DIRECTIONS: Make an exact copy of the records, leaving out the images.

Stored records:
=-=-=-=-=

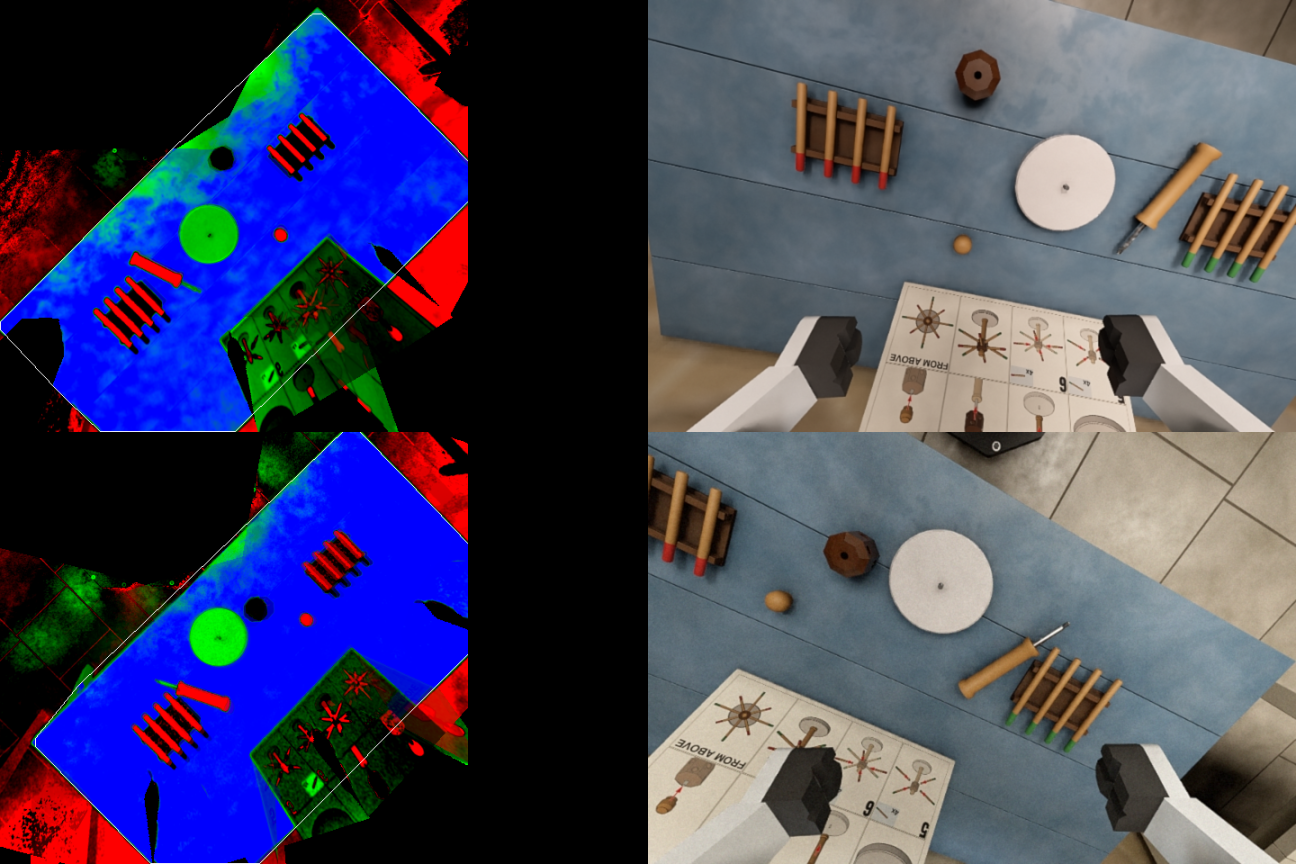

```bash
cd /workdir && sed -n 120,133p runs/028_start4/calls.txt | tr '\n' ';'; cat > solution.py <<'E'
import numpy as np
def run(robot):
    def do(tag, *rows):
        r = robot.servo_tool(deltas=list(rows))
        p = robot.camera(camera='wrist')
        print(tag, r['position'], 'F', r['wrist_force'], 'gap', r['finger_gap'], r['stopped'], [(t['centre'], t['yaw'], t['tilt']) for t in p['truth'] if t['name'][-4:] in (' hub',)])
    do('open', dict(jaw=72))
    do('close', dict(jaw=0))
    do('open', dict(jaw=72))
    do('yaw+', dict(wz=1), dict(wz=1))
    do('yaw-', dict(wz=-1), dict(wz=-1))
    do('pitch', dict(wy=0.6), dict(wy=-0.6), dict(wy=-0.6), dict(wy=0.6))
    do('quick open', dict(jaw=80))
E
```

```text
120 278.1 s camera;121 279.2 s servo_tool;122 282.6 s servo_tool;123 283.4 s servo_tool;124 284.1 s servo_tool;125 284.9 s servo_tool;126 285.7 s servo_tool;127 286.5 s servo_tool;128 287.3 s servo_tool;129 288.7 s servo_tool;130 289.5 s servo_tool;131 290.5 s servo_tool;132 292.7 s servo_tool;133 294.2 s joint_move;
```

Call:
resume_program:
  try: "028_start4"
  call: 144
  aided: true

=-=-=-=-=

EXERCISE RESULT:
```bash
cd /workdir && sed -n 120,133p runs/028_start4/calls.txt | tr '\n' ';'; cat > solution.py <<'E'
import numpy as np
def run(robot):
    def do(tag, *rows):
        r = robot.servo_tool(deltas=list(rows))
        p = robot.camera(camera='wrist')
        print(tag, r['position'], 'F', r['wrist_force'], 'gap', r['finger_gap'], r['stopped'], [(t['centre'], t['yaw'], t['tilt']) for t in p['truth'] if t['name'][-4:] in (' hub',)])
    do('open', dict(jaw=72))
    do('close', dict(jaw=0))
    do('open', dict(jaw=72))
    do('yaw+', dict(wz=1), dict(wz=1))
    do('yaw-', dict(wz=-1), dict(wz=-1))
    do('pitch', dict(wy=0.6), dict(wy=-0.6), dict(wy=-0.6), dict(wy=0.6))
    do('quick open', dict(jaw=80))
E
```

```text
120 278.1 s camera;121 279.2 s servo_tool;122 282.6 s servo_tool;123 283.4 s servo_tool;124 284.1 s servo_tool;125 284.9 s servo_tool;126 285.7 s servo_tool;127 286.5 s servo_tool;128 287.3 s servo_tool;129 288.7 s servo_tool;130 289.5 s servo_tool;131 290.5 s servo_tool;132 292.7 s servo_tool;133 294.2 s joint_move;
```

Call:
resume_program:
  try: "028_start4"
  call: 144
  aided: true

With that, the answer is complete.